The Allen court then rejected a further qualified immunity argument that is echoed in this case. The argument is that because some cases found unauthorized continued custody violated the Eighth Amendment while others found it violated the Due Process Clause of the Fourteenth Amendment, the controlling law was not “clearly established.” The Wisconsin Court of Appeals correctly found in Allen that the unlawfulness of the continued custody was clearly established in 2000 despite doctrinal arguments about whether it violated one or both amendments. The application of two basic liberties does not weaken the case. It strengthens it. The Allen court concluded, as we should, “that no reasonable public official could have believed that such continued detention was constitutionally permissible.” Id. at 681.
The qualified immunity issue presents an unusual wrinkle here. Qualified immunity doctrine often indulges in the legal fiction of assuming that official defendants are aware of applicable court decisions. Here, there was no fiction at all. The policy-making defendants issued AD 02-10 after both Woods and Olson had been decided. The policy even cited both decisions, yet purported to authorize continued custody in the teeth of those decisions.

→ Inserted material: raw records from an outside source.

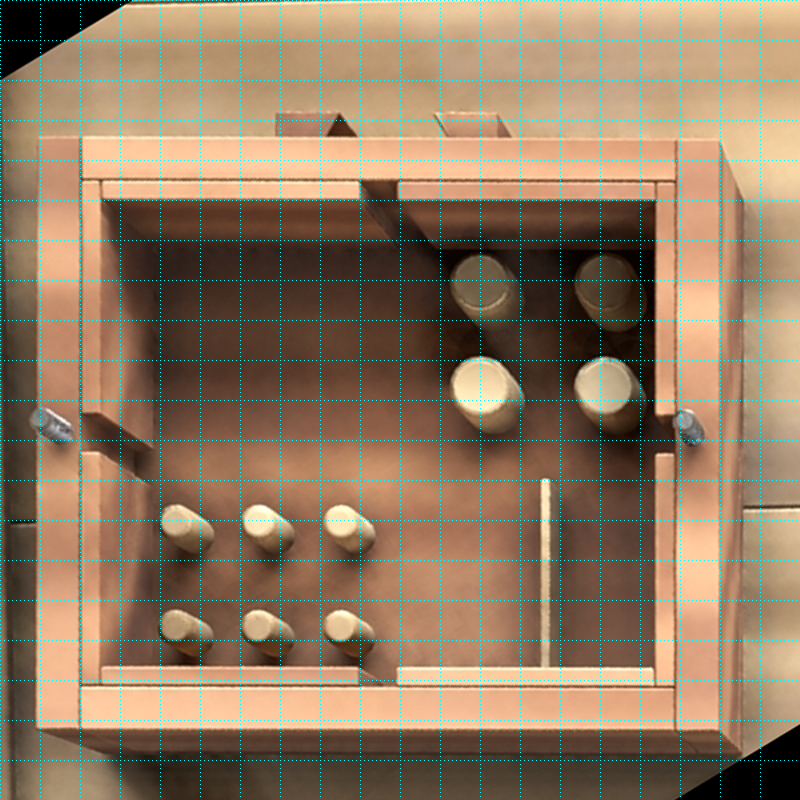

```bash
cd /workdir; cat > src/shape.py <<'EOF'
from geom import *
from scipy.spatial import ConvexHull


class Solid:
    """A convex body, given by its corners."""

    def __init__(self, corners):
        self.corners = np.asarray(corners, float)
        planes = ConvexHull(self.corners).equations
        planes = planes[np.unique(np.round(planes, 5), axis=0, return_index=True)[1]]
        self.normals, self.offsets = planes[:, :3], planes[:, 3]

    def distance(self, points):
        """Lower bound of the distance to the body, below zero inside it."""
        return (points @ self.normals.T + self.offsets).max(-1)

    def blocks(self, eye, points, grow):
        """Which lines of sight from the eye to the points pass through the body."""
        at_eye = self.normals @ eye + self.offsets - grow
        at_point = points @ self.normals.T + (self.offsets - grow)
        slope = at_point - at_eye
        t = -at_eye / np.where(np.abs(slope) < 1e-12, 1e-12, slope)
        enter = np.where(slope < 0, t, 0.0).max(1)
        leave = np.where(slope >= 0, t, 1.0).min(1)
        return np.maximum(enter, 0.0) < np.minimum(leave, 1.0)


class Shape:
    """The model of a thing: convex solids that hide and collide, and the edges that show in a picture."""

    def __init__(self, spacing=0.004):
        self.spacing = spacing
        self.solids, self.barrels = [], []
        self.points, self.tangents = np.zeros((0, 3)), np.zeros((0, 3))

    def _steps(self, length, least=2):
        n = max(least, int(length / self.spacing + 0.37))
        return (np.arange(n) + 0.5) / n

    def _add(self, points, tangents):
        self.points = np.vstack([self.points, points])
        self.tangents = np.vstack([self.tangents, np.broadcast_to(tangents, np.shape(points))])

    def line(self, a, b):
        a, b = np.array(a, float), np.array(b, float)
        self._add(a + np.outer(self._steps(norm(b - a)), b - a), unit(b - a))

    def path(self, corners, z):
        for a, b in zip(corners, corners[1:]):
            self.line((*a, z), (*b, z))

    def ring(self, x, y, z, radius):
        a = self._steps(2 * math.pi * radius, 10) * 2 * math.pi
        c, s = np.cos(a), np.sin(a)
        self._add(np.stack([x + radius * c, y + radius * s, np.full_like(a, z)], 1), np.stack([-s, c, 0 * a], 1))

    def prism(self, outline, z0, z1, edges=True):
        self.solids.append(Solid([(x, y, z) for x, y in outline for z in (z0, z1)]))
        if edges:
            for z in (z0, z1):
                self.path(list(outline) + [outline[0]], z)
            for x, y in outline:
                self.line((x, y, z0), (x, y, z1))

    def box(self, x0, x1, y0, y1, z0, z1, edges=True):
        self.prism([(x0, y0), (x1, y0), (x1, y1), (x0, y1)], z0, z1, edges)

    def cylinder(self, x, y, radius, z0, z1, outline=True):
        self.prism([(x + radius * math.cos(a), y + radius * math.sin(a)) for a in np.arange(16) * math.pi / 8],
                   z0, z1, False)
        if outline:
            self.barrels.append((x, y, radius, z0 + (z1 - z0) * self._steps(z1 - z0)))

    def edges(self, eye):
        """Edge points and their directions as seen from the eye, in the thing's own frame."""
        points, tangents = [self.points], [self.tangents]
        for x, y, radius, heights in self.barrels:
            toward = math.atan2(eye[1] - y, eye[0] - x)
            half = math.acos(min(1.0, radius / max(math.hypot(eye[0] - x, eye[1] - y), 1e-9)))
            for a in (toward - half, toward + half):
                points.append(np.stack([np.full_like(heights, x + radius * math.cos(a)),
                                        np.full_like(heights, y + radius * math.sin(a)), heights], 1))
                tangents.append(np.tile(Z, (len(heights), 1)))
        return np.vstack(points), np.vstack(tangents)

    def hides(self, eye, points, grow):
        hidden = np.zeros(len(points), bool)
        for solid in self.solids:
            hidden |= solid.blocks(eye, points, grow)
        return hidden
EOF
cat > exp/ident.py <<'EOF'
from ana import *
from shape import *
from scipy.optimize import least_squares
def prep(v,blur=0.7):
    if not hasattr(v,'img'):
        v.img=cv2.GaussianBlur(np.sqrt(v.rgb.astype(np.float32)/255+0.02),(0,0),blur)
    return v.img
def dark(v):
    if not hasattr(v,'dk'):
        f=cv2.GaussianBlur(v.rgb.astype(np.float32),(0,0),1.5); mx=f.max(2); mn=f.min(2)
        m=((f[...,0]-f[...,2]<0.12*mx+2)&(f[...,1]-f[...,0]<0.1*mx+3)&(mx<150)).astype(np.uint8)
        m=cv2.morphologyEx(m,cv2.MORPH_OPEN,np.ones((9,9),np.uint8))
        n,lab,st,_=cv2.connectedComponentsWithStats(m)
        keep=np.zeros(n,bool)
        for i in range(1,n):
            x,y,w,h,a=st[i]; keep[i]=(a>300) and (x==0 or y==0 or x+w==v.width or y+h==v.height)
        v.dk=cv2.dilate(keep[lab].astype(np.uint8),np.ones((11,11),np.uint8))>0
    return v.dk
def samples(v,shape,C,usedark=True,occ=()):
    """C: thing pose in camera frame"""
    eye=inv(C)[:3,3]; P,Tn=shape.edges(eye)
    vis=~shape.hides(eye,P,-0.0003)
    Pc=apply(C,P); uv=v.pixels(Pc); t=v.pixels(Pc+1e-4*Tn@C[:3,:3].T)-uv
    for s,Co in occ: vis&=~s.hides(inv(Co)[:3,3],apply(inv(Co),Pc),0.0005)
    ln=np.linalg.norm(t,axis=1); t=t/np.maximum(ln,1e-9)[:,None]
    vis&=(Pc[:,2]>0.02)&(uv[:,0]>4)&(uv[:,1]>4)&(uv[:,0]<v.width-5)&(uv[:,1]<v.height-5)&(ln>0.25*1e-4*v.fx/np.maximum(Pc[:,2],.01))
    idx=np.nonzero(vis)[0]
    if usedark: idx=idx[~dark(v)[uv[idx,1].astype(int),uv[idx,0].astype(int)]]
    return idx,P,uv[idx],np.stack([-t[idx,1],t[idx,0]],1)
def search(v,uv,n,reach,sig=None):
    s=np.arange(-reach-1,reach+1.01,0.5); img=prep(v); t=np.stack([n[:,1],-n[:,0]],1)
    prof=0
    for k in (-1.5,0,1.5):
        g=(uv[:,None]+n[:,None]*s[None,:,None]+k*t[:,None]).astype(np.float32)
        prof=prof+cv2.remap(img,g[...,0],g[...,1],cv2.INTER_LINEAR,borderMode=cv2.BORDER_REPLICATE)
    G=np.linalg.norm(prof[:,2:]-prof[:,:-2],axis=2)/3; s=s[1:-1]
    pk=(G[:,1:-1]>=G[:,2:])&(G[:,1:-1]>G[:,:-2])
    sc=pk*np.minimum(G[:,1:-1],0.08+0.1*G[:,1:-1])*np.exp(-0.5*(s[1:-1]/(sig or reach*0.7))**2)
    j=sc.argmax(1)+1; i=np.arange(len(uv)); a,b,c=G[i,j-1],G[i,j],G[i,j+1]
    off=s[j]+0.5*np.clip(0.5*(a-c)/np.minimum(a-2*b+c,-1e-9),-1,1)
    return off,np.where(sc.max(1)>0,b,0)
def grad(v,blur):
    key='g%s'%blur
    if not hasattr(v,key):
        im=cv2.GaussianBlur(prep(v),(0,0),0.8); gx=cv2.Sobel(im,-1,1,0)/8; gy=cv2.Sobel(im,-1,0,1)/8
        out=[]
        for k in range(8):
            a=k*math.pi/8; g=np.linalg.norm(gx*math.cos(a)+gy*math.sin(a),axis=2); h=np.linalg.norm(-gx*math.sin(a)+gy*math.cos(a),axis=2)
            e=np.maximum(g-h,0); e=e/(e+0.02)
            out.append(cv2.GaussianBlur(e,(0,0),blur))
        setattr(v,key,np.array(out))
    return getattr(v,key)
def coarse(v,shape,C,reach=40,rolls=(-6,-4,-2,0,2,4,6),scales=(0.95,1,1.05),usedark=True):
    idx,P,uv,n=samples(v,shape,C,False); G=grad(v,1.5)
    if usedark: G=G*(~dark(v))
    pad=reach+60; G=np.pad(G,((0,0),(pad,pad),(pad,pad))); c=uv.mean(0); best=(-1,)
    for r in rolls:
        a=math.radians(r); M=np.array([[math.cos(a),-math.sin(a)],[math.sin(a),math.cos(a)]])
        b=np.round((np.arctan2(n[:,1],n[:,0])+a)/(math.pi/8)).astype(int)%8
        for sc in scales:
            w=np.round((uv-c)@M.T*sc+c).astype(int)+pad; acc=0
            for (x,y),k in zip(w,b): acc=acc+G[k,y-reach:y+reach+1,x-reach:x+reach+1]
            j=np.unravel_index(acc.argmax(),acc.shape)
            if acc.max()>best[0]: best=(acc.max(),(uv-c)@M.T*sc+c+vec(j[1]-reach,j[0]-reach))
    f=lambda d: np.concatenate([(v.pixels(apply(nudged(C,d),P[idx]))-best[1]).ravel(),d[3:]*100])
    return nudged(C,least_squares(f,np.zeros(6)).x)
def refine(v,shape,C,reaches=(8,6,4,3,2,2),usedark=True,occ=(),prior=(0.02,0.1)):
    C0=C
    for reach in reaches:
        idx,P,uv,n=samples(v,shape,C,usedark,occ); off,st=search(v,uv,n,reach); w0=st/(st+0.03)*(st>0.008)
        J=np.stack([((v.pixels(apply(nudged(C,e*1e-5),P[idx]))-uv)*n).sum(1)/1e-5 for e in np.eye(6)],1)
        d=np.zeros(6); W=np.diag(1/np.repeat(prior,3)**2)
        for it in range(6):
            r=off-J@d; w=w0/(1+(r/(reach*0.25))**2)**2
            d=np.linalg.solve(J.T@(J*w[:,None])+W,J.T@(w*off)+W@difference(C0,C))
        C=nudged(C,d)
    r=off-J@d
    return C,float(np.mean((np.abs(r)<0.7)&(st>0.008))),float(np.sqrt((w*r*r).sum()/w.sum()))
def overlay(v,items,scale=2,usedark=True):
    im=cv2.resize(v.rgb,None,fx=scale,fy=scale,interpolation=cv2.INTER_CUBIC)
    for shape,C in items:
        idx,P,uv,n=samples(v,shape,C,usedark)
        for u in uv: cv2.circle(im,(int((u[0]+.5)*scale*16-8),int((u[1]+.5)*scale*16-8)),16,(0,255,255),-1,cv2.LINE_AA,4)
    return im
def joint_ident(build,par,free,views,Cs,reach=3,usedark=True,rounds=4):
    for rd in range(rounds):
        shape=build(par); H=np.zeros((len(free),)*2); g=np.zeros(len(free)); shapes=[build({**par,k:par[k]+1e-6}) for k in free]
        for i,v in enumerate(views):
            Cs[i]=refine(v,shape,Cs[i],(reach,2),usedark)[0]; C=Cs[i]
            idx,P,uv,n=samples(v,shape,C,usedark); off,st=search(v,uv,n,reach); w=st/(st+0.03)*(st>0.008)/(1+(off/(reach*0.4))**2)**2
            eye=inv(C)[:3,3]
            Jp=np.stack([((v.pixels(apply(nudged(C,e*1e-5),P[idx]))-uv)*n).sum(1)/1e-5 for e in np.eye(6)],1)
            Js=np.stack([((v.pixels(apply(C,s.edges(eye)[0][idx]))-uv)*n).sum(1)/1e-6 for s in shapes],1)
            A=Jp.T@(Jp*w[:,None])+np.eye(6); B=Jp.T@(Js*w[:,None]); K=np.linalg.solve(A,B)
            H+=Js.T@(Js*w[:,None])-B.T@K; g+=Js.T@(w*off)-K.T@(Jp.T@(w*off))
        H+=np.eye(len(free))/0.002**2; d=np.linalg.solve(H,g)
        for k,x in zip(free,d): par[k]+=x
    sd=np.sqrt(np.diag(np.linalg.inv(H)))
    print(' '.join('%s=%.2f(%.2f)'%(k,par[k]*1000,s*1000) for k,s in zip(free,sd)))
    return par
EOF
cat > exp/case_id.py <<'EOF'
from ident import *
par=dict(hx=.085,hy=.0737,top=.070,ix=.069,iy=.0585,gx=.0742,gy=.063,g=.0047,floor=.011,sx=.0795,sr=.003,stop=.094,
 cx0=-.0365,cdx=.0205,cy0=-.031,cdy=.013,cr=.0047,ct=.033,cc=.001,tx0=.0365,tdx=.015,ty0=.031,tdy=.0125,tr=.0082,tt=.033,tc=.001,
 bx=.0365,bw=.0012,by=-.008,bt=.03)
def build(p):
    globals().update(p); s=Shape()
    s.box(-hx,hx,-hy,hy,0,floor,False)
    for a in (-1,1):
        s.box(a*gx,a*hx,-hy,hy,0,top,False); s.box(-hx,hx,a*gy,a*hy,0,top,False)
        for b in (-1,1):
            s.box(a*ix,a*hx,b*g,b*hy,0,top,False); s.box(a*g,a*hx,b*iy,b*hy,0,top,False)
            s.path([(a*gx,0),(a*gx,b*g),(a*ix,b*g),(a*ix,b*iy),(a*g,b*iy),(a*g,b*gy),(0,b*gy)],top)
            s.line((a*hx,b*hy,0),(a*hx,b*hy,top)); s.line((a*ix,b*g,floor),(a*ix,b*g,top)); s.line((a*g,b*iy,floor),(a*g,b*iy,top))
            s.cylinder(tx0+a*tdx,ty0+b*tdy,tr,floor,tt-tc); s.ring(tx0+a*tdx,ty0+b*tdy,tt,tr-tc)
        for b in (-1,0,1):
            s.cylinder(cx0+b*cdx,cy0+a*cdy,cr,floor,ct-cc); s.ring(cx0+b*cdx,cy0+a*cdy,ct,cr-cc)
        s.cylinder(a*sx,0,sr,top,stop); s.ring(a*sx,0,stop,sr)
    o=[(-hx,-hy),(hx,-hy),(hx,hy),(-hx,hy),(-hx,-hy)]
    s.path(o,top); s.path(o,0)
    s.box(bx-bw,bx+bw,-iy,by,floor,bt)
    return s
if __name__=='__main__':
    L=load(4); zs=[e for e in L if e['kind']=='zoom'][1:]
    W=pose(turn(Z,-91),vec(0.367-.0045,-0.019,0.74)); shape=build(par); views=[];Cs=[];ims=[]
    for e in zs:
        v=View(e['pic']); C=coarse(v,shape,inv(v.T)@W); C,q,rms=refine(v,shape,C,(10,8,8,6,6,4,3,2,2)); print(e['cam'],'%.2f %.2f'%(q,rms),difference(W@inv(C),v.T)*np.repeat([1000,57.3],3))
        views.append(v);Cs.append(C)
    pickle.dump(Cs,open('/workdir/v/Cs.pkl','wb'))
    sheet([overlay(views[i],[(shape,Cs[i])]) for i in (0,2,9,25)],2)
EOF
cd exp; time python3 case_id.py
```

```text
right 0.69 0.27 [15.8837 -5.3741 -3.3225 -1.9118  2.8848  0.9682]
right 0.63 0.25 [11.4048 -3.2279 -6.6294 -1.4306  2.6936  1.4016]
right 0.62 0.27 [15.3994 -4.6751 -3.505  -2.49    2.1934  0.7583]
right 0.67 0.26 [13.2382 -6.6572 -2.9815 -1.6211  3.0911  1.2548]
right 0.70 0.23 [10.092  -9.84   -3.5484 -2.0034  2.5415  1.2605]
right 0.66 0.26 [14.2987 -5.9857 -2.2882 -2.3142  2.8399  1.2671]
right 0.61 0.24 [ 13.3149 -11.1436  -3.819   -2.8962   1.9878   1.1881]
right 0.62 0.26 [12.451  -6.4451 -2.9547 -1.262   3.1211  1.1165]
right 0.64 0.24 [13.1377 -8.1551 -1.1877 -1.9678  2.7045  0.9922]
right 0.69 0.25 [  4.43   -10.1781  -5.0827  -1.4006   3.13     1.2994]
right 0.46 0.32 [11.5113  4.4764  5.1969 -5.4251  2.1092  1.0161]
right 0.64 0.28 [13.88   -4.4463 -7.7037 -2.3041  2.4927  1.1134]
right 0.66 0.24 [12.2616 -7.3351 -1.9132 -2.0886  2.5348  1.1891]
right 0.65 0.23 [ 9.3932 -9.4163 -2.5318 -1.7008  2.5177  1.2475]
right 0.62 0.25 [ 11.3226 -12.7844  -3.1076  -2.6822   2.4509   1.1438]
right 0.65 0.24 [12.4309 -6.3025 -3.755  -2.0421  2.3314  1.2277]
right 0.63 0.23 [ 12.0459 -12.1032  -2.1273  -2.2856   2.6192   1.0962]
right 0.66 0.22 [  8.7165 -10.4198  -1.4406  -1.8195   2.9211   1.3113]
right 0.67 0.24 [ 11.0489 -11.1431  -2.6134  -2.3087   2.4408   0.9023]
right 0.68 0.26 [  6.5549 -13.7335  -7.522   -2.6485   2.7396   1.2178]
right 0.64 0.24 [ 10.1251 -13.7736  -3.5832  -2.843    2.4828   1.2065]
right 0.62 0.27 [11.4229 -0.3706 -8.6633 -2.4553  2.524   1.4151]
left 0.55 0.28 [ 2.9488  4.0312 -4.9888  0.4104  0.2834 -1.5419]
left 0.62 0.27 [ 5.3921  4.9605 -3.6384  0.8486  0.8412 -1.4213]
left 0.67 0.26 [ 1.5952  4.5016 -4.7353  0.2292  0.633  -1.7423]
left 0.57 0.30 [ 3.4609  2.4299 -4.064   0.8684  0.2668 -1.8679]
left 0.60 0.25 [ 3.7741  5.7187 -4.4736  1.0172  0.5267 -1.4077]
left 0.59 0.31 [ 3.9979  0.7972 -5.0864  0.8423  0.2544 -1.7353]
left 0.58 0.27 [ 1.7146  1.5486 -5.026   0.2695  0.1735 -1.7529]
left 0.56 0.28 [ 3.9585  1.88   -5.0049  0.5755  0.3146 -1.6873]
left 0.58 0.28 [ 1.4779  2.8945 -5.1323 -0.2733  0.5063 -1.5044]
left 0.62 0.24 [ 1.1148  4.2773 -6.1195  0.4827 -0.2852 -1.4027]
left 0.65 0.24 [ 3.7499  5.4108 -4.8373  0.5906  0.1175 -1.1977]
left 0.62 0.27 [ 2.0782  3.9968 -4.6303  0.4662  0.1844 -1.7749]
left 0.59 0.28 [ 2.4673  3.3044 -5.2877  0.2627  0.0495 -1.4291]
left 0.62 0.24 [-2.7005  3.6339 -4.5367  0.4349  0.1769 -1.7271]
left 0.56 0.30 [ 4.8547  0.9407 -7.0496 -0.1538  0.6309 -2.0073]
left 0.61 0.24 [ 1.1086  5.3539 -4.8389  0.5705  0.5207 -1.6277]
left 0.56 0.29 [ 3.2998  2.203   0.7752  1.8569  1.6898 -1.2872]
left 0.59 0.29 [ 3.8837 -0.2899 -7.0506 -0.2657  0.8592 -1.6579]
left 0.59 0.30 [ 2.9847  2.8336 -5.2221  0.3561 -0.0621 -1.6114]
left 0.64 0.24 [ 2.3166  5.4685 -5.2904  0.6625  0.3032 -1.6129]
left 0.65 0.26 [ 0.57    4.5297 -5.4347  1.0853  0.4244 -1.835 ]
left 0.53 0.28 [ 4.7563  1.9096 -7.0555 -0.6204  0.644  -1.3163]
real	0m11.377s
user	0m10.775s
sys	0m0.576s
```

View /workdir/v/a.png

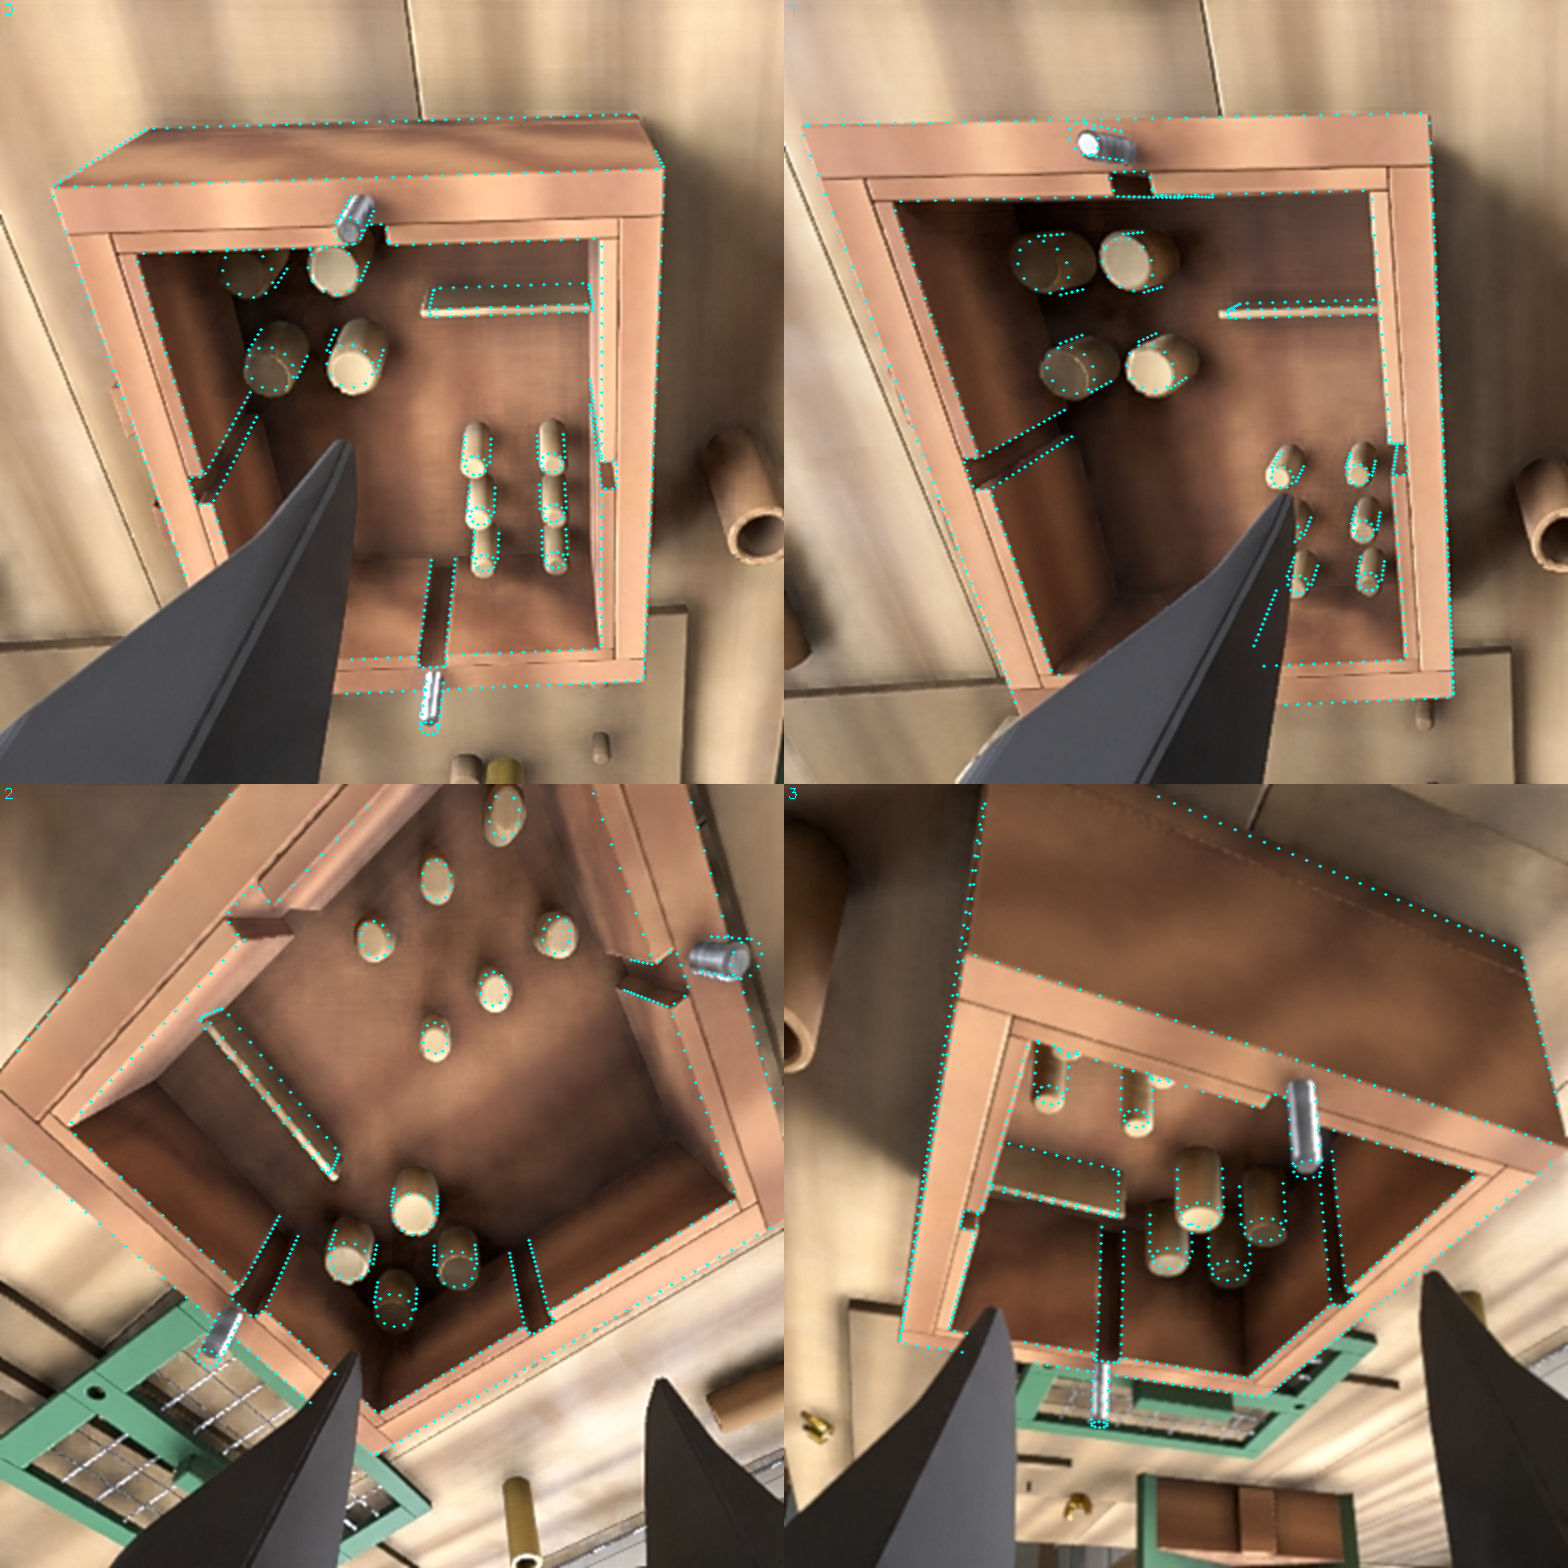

To avoid reversing the judgment for the policy-making defendants, the majority invokes qualified immunity based on the Wisconsin Supreme Court’s 2005 decision in Riesch, 692 N.W.2d 219, or, more precisely, based on what the majority generously calls “a fairly aggressive reading” of Riesch. A qualified immunity defense is supposed to be based upon objectively reasonable interpretations of existing law. E.g., Hafer v. Melo, 502 U.S. 21, 25, 112 S.Ct. 358, 116 L.Ed.2d 301 (1991); Kentucky v. Graham, 473 U.S. 159, 166-67, 105 S.Ct. 3099, 87 L.Ed.2d 114 (1985); Harrell v. Cook, 169 F.3d 428, 431 (7th Cir. 1999). Using Riesch as a qualified immunity lifeline for the policy-making defendants is not objectively reasonable. The majority first overlooks the critical distinction drawn by the Riesch court itself and then attributes to the Wisconsin Supreme Court in Riesch an internal contradiction and confusion that simply are not present. In fact, Riesch expressly agreed with Woods and Olson and took care to distinguish Riesch’s case on grounds that apply directly here. It is no surprise that neither the district court nor the defendants, in their *769brief to this court or in letters to plaintiff, relied on Riesch to justify qualified immunity.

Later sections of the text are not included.